Glenn: Written questions for Clinton OK

WASHINGTON - The ranking Democrat on a Senate committee investigating campaign fund raising said Sunday he won't object if his colleagues ask President Clinton to respond to written questions, since the president has turned down the committee's invitation to testify.

Questioned on NBC's Meet the Press, Sen. John Glenn said: "I don't have any quarrel with sending written questions or submitting whatever kind of testimony they want over there at the White House. That's up to the president."

Glenn's comment came as Sen. Fred Thompson, chairman of the Senate Governmental Affairs Committee, said he has "received word that the president is going to decline our invitation" to appear.

"My staff told me that a letter was received," Thompson said on CBS's Face the Nation. "I am disappointed" but will not press for the president to appear, Thompson said.

Thompson also said that "we have reason to believe" that Vice President Al Gore also would decline any invitation to testify. Gore will not be invited, Thompson said, despite questions raised about his fund-raising activities as well.

The invitation for Clinton to testify arose last week when defeated Republican presidential candidate Bob Dole said he wants to respond to "statements questioning my activities as a candidate and some that cast doubt on my integrity."

In a letter Friday to Clinton, Thompson said, "I am extending to you an invitation to join Senator Dole in his appearance."

A poll conducted for Fox News of 902 registered voters showed that 68% thought Clinton should testify, a figure statistically unchanged from July when 70% thought so. Both times the poll was taken, 24% said Clinton should not testify. The rest were uncertain. The poll has a margin of error of three percentage points.

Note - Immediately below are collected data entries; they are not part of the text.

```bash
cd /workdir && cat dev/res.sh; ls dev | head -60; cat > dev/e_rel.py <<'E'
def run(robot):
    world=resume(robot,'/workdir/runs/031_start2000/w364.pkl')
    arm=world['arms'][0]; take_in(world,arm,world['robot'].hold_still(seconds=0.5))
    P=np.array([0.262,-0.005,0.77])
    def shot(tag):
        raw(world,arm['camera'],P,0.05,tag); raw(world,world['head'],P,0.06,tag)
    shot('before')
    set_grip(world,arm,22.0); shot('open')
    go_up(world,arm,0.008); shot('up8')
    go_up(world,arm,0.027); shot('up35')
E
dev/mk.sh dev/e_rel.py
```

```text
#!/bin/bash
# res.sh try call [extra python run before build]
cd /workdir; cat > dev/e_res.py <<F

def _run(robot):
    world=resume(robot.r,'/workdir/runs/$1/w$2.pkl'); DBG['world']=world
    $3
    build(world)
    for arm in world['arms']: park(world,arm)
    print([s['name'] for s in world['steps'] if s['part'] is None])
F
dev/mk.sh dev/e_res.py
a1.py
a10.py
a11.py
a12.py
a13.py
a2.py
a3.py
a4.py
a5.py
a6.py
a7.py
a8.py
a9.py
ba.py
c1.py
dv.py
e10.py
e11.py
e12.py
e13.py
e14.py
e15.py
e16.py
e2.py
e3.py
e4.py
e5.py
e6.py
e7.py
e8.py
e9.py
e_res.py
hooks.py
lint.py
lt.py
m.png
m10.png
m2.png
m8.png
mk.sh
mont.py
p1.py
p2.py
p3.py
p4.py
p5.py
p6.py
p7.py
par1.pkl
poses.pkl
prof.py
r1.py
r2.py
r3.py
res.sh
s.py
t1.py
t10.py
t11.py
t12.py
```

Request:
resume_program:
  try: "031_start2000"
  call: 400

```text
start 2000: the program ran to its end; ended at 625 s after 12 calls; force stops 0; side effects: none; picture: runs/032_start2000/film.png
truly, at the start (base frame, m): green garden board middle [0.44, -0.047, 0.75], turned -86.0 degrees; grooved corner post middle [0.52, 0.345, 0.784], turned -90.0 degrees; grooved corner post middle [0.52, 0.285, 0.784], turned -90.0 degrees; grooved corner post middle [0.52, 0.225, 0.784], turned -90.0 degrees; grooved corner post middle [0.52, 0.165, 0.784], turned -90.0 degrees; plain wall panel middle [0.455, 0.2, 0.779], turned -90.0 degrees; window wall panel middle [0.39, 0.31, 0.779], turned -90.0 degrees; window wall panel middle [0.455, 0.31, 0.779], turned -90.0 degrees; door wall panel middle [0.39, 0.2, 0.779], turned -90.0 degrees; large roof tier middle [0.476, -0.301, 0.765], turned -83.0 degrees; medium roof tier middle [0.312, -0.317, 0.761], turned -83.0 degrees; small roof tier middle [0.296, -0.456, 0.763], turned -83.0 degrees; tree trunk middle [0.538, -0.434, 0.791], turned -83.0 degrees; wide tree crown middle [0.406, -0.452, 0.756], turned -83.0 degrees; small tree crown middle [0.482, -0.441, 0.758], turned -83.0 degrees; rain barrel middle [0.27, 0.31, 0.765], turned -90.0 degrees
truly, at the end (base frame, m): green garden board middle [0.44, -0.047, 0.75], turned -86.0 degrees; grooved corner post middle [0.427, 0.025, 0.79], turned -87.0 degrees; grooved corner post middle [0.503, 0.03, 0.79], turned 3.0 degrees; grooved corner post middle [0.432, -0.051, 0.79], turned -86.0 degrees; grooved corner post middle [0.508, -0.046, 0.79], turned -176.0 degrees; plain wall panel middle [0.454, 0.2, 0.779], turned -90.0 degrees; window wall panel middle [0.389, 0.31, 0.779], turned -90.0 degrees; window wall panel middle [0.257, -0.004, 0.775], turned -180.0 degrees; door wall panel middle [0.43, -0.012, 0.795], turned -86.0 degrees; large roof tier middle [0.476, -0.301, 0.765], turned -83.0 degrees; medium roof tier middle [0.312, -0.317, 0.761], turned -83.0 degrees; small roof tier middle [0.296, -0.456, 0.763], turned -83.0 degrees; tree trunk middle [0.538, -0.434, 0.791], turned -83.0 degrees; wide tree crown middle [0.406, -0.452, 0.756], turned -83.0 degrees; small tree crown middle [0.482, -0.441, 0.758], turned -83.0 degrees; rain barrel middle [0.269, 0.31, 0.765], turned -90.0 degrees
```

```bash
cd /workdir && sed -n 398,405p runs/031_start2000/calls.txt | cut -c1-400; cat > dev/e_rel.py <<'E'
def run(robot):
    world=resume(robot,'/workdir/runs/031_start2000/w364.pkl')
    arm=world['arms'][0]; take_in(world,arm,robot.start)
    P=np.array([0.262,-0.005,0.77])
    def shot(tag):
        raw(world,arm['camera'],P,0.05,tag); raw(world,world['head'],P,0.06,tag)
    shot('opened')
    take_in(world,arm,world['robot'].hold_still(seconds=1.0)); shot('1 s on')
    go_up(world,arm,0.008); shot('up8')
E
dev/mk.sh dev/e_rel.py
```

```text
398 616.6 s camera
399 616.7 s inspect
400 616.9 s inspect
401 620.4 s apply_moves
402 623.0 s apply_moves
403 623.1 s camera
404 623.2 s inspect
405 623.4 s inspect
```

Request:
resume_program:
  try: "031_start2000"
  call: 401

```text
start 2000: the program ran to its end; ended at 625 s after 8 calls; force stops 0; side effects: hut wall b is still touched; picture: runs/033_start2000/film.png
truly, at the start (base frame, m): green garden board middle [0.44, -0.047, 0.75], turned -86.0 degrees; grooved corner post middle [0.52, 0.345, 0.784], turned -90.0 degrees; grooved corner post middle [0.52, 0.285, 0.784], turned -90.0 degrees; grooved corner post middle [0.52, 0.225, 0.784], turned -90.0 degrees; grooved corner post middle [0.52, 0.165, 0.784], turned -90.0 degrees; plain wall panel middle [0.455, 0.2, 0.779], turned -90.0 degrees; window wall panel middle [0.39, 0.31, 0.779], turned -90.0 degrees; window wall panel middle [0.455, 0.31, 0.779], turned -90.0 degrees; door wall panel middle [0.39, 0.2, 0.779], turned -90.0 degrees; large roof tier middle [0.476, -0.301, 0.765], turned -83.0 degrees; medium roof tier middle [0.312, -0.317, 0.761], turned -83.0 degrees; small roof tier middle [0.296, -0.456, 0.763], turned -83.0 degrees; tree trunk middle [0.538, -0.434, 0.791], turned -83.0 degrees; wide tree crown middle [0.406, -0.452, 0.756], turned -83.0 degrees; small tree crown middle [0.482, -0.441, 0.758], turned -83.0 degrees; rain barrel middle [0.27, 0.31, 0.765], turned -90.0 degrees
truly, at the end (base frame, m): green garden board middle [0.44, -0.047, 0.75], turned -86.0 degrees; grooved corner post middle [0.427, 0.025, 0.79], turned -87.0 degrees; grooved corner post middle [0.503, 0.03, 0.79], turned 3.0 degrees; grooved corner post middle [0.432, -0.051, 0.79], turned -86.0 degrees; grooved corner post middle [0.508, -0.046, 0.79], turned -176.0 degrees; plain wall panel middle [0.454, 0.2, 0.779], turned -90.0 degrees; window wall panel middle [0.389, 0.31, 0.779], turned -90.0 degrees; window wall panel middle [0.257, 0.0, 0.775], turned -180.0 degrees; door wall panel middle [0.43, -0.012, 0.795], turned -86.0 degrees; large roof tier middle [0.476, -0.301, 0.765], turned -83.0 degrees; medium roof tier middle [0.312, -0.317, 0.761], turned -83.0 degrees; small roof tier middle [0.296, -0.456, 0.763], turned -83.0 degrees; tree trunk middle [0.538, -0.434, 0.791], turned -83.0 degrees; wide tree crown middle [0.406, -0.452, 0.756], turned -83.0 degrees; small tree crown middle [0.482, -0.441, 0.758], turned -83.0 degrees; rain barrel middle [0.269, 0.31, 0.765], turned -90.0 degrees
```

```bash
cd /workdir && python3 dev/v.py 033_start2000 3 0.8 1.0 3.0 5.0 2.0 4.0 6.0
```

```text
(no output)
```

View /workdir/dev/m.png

Thompson and Glenn, senior senators on the investigating panel, expressed their frustration with the course of the probe but had sharply divergent views on the cause of the problems.

The hearings have been "largely an opportunity lost, " Glenn said.

"If we're just to continue with trying to see how much blood we can let out of Democrats and how much we can wound Democrats and not make it bipartisan, I'm for ending it as quick as we can end this thing," Glenn said. "I think we had the opportunity to make this bipartisan" and "clean up the whole system."

Thompson cited as the committee's main dilemma "foot-dragging, slow-walking" by the White House in responding to demands for information. The White House says any delays were inadvertent and due largely to the huge volume of information demanded.

Thompson said the only way he would agree to extend the investigation past the Dec. 31 cutoff date would be to remove deadlines altogether. That idea, he said, "would be very difficult" to get through the Senate.